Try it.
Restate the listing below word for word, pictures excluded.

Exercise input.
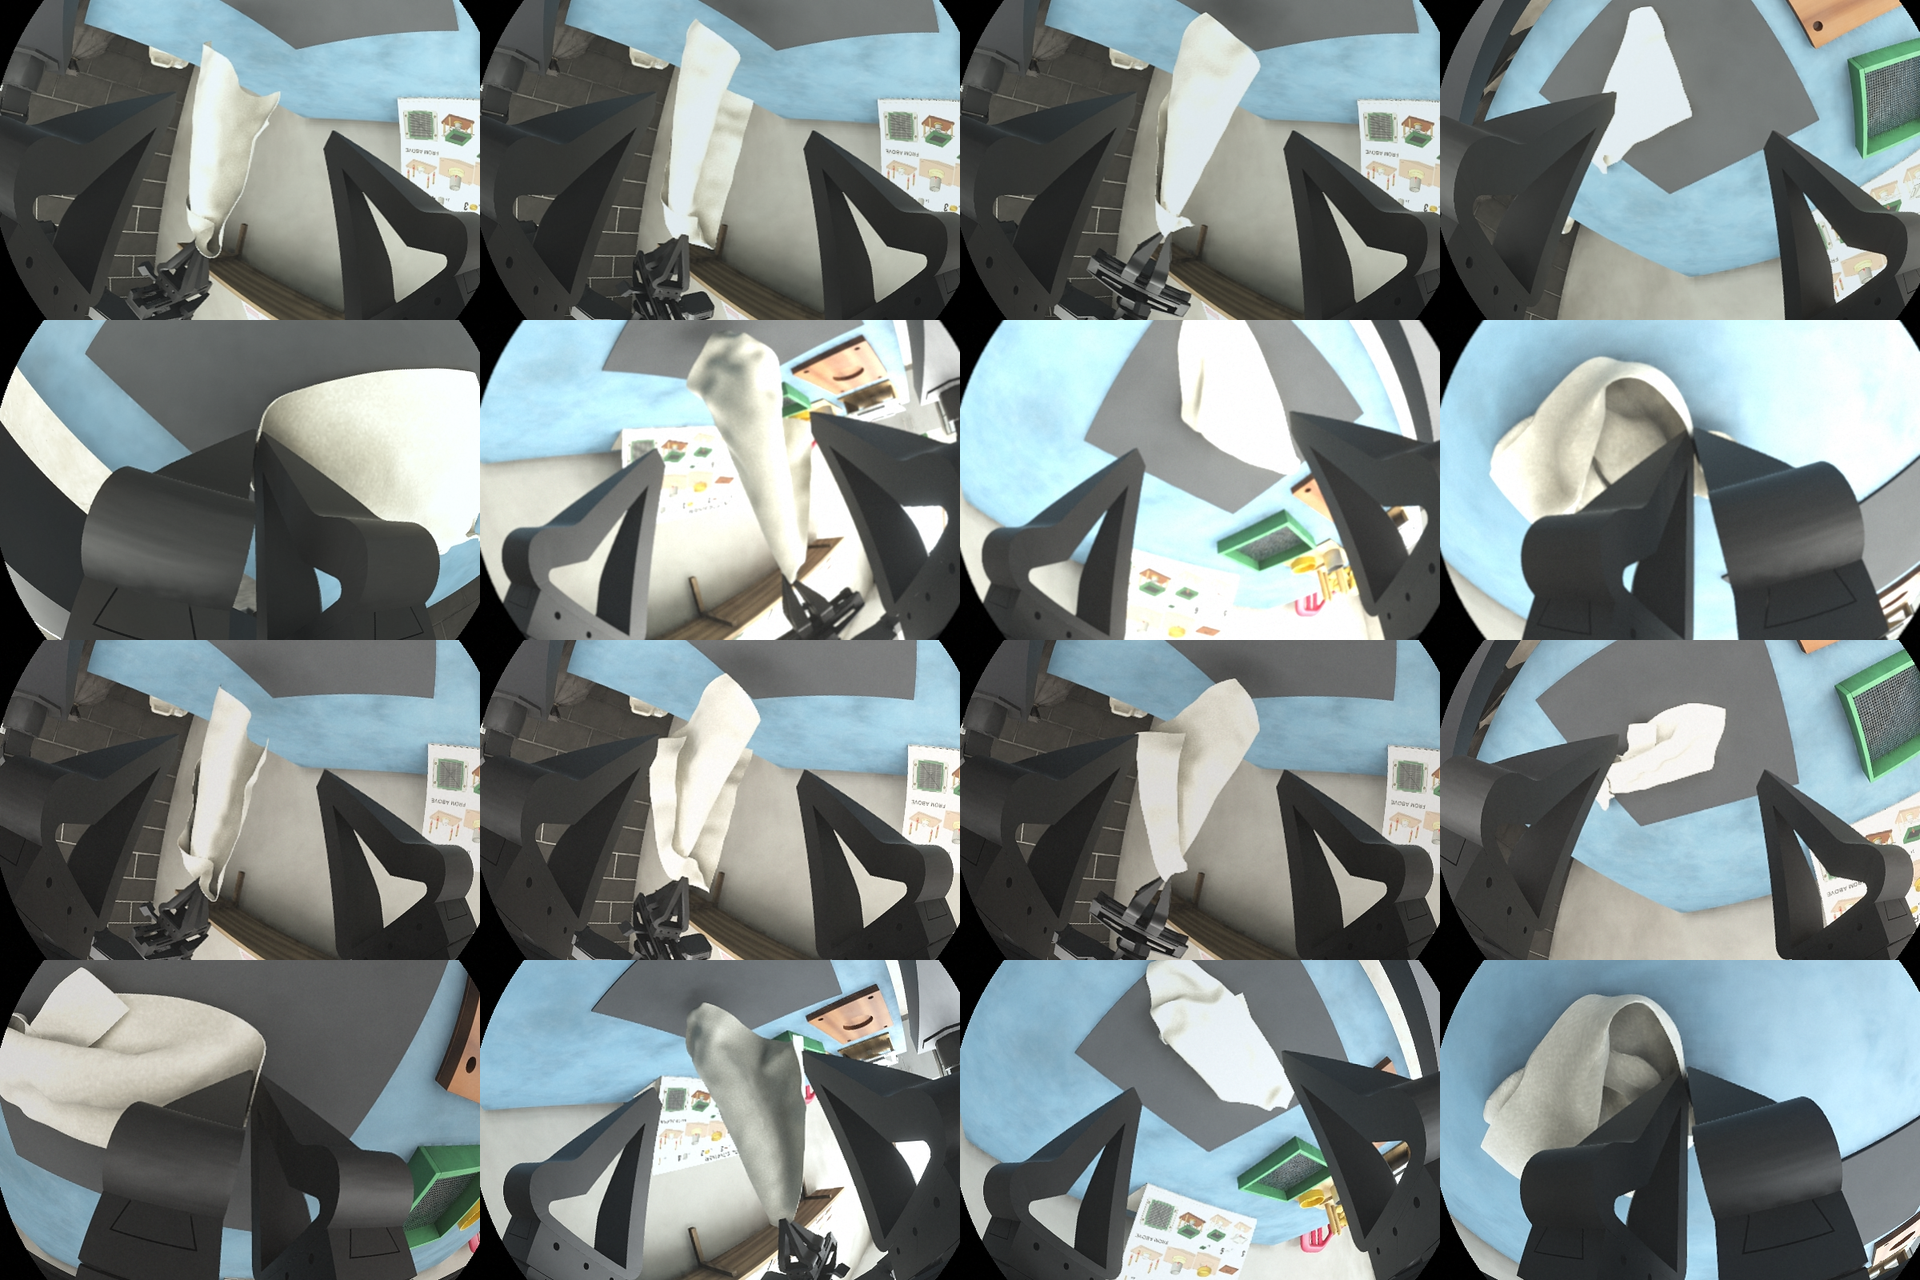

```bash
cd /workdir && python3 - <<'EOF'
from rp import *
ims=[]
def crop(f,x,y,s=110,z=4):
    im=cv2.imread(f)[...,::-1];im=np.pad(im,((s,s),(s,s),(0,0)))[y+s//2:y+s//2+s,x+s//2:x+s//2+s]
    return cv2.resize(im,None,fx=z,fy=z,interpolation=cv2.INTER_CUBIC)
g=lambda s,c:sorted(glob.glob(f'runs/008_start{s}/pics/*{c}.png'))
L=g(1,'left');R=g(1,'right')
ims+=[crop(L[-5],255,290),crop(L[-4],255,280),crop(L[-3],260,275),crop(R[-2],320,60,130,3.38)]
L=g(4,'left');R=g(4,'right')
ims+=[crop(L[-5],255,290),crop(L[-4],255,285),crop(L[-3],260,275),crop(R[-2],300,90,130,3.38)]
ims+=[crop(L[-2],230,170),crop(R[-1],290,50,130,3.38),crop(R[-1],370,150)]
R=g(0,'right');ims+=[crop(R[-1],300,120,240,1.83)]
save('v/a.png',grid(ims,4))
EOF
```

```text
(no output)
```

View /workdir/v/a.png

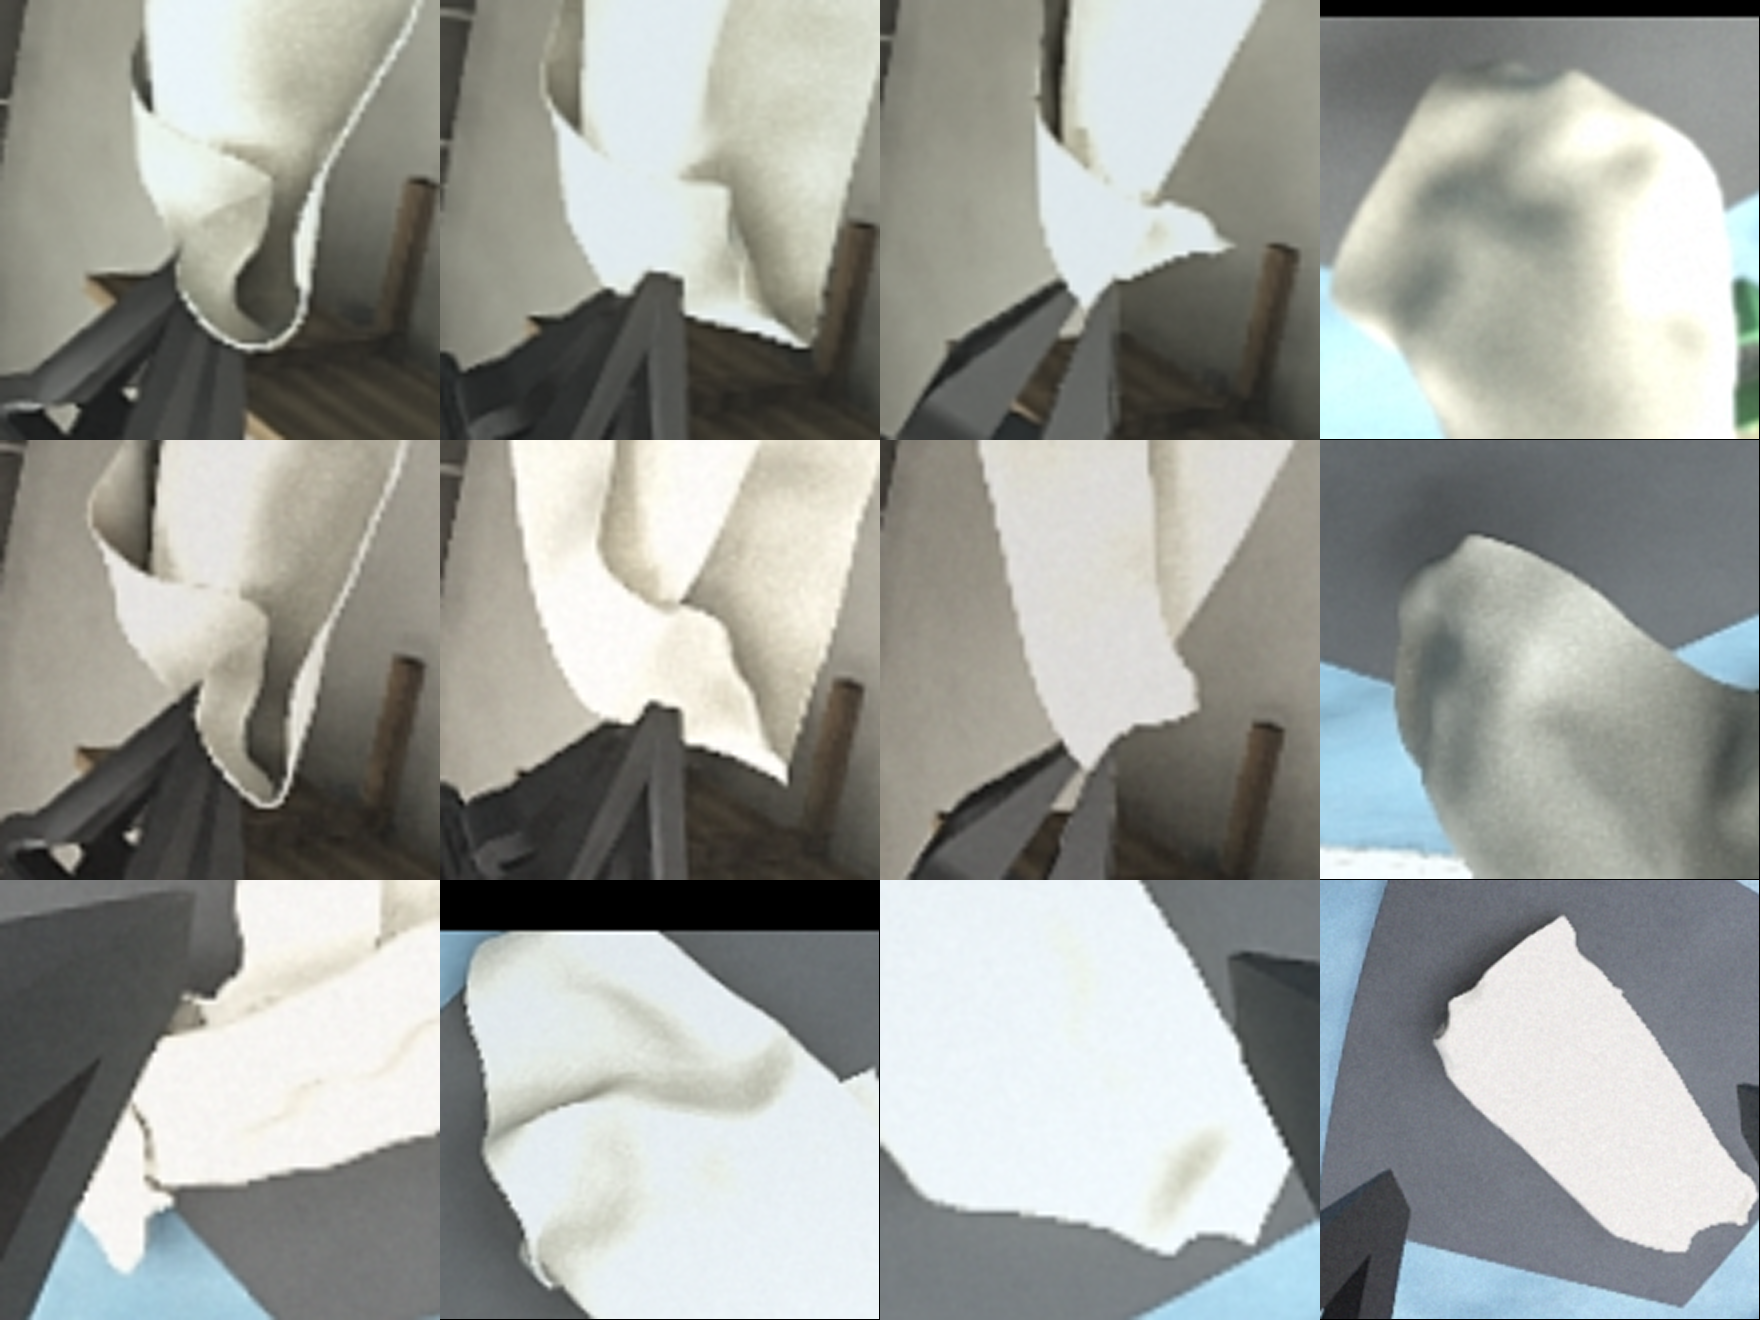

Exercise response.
```bash
cd /workdir && python3 - <<'EOF'
from rp import *
ims=[]
def crop(f,x,y,s=110,z=4):
    im=cv2.imread(f)[...,::-1];im=np.pad(im,((s,s),(s,s),(0,0)))[y+s//2:y+s//2+s,x+s//2:x+s//2+s]
    return cv2.resize(im,None,fx=z,fy=z,interpolation=cv2.INTER_CUBIC)
g=lambda s,c:sorted(glob.glob(f'runs/008_start{s}/pics/*{c}.png'))
L=g(1,'left');R=g(1,'right')
ims+=[crop(L[-5],255,290),crop(L[-4],255,280),crop(L[-3],260,275),crop(R[-2],320,60,130,3.38)]
L=g(4,'left');R=g(4,'right')
ims+=[crop(L[-5],255,290),crop(L[-4],255,285),crop(L[-3],260,275),crop(R[-2],300,90,130,3.38)]
ims+=[crop(L[-2],230,170),crop(R[-1],290,50,130,3.38),crop(R[-1],370,150)]
R=g(0,'right');ims+=[crop(R[-1],300,120,240,1.83)]
save('v/a.png',grid(ims,4))
EOF
```

```text
(no output)
```

View /workdir/v/a.png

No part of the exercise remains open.